I've been active in the fitness field for over 12 years. For more than 10 years I've been part of the fitness industry, and for the last 5 years I've competed professionally in the Men's Physique category.

The more experience I gather, the clearer one thing becomes to me: many people make healthy eating and losing weight more complicated than it needs to be.

But it doesn't have to be that way.

Today there are so many forms of nutrition that you're already confused before you even start:

  • Keto
  • Low carb
  • Intermittent fasting
  • Low fat
  • Counting calories
  • Eating by the clock
  • Eating without a clock

Every approach claims to be the right one. But if you leave out the names, most of the concepts that work build on similar foundations: more real foods, enough protein, fewer heavily processed products, fewer liquid calories, more movement and more consistency.

That's why, in my view, most people don't need a new diet.

They need a system.

A system they understand. A system they can apply in everyday life. A system that doesn't rely on extremes but helps you make better decisions every day.

Why most diets don't work in real life

Let's start honestly.

Most diets can work for a certain period of time. If someone eats less, reduces calories and follows a plan strictly enough, they will almost certainly see a result.

But the more important question is: what happens afterwards?

This is exactly what's rarely talked about. Many people start a diet thinking: I'll do this for two months and then I'm done. But health, body shape and energy don't work like a short-term project. If you go back to your old habits after the plan ends, the old result also comes back step by step.

Sometimes even stronger than before.

I've seen this in many people. And I've experienced it myself too.

My first competition preparation was one of the strictest phases I've ever gone through. Everything was measured. Everything was planned. The goal was clear: stage, shape, result.

The result came. But the experience was hard. I'm not just talking about discipline. I'm talking about a plan that drains you mentally. Towards the end I could hardly wait for the competition to be over so that I could, it felt like, eat the whole world.

And that's exactly what happened.

After the competition I lost the shape I had built within about a month. Not just a little. It was practically gone. From all that eating I even had restless nights. I felt like someone who had been rescued from a desert island and was finally sitting in front of a table full of food.

Back then I understood something very important.

A plan can get you to a result. But if you can't live with that plan, it isn't a system. It's a temporary project. And temporary projects often only bring temporary results.

The problem isn't just willpower

Many people blame themselves:

  • "I'm not disciplined enough."
  • "I can't control myself."
  • "I always start and then stop again."
  • "I guess I'm not one of the people who can do it."

From my point of view this thinking is dangerous, because it shifts the focus.

Yes, personal responsibility is important. Yes, decisions are important. But we don't live in a neutral environment.

We live in a world where food is everywhere. In the supermarket, at the checkout, on our phones, in advertising, on social media, on children's packaging, in the office and at the petrol station. Many products are made to be tasty, cheap, convenient and easy to overeat.
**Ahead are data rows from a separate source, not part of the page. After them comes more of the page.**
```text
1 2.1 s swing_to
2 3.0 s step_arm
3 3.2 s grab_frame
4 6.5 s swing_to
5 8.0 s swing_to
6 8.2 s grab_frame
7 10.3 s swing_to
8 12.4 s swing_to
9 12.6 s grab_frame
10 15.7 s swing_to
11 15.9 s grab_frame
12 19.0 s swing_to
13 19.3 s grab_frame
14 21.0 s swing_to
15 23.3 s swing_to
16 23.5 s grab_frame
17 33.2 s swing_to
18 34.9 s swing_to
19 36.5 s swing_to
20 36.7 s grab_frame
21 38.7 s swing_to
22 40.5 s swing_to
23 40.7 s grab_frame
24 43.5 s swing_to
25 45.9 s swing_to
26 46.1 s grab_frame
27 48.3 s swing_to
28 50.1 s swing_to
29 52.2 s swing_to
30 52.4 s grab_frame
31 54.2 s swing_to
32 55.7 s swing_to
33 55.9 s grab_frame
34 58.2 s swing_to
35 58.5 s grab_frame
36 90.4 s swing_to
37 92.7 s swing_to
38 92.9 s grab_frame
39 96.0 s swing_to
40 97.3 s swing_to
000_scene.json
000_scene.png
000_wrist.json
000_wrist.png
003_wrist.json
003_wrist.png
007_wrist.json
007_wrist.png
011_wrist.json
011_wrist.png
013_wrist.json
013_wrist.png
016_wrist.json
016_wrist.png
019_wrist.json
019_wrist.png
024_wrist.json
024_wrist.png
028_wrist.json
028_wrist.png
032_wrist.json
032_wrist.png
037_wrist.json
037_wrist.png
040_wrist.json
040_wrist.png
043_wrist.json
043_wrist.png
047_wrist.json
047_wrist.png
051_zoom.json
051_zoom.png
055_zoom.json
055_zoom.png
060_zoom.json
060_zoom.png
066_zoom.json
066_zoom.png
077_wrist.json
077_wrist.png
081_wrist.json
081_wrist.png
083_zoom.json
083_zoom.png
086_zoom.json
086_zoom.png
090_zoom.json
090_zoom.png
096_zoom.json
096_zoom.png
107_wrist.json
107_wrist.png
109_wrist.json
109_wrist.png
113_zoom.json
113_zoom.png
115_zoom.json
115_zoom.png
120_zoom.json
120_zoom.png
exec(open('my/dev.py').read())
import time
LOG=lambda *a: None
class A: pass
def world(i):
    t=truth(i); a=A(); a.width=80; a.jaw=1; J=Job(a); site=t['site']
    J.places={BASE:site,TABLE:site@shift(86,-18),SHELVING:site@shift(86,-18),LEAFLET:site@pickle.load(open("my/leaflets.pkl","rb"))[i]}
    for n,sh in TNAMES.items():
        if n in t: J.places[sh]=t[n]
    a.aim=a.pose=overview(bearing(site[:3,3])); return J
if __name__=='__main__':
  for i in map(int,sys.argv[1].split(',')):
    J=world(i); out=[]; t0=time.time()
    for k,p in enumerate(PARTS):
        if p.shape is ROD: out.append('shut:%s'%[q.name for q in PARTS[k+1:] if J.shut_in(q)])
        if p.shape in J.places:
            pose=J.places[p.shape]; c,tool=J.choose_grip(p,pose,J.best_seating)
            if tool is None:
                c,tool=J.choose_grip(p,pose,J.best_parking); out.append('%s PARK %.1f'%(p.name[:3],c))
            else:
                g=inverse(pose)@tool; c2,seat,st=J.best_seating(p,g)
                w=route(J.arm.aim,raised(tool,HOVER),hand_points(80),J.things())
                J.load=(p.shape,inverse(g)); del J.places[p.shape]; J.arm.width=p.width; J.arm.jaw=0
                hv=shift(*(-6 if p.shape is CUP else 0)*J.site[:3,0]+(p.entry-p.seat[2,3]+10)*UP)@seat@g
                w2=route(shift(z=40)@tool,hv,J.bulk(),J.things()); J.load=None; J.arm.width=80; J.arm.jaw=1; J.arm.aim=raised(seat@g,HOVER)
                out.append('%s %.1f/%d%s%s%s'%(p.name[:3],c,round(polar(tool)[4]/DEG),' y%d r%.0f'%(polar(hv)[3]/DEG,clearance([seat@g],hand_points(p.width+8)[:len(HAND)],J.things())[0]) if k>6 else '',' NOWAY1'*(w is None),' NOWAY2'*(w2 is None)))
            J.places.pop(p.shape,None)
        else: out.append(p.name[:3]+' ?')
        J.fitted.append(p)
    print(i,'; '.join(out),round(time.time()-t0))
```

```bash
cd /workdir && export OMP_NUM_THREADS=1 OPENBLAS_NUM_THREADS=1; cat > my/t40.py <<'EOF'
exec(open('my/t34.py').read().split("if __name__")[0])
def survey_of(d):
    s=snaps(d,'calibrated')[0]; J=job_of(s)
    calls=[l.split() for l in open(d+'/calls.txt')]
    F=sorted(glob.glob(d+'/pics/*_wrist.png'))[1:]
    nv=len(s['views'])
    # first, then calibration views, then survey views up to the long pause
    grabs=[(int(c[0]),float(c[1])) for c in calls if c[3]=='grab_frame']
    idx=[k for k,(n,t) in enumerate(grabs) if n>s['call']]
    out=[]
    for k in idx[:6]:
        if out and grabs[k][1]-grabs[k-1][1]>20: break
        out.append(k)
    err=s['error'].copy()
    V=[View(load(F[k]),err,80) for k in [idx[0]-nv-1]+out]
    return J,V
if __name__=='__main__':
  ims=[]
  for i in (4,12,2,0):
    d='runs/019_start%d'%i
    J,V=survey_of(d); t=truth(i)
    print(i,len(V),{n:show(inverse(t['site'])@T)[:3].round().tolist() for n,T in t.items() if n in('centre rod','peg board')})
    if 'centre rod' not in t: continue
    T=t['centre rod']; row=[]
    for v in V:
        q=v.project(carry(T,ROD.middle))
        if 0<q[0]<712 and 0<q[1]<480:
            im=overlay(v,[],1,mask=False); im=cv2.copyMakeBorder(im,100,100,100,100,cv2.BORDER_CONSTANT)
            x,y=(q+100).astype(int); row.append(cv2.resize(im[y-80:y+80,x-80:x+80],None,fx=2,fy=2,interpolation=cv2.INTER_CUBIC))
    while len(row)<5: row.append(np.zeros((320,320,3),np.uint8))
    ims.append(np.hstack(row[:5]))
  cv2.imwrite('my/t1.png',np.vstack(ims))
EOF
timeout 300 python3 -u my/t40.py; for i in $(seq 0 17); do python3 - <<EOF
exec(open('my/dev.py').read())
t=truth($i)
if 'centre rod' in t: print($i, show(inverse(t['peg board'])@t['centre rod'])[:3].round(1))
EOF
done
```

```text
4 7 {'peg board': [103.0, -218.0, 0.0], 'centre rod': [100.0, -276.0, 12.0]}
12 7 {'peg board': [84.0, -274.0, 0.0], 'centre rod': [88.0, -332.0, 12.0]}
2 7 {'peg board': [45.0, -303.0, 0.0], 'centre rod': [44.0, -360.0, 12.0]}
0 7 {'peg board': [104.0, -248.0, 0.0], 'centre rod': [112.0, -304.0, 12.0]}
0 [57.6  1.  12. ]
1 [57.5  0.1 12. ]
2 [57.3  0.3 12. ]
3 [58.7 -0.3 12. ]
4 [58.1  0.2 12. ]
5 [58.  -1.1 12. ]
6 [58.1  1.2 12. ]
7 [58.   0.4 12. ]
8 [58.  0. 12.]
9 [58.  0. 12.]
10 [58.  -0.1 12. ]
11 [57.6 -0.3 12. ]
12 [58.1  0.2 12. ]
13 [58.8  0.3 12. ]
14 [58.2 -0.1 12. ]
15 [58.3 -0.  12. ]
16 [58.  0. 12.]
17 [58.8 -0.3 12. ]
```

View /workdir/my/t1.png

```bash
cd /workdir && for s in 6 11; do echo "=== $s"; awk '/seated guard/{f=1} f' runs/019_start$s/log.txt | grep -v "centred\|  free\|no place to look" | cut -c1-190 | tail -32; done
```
We're not weak. We just live in an environment that constantly pushes us towards the easier decision.

If you don't have a system, you rely on mood. But mood changes. One day you're motivated. The next you're tired. One time you slept well. Another time you're stressed. One day you have time. The next you just eat whatever happens to be there.

A system helps you not to depend only on willpower.

How the body stores fat: the signal many don't understand

When it comes to losing weight, many people first think of calories.

  • "Today I'll only eat 1300 calories."
  • "I'll cut down to 1500 calories."
  • "This only has 100 calories, so it's okay."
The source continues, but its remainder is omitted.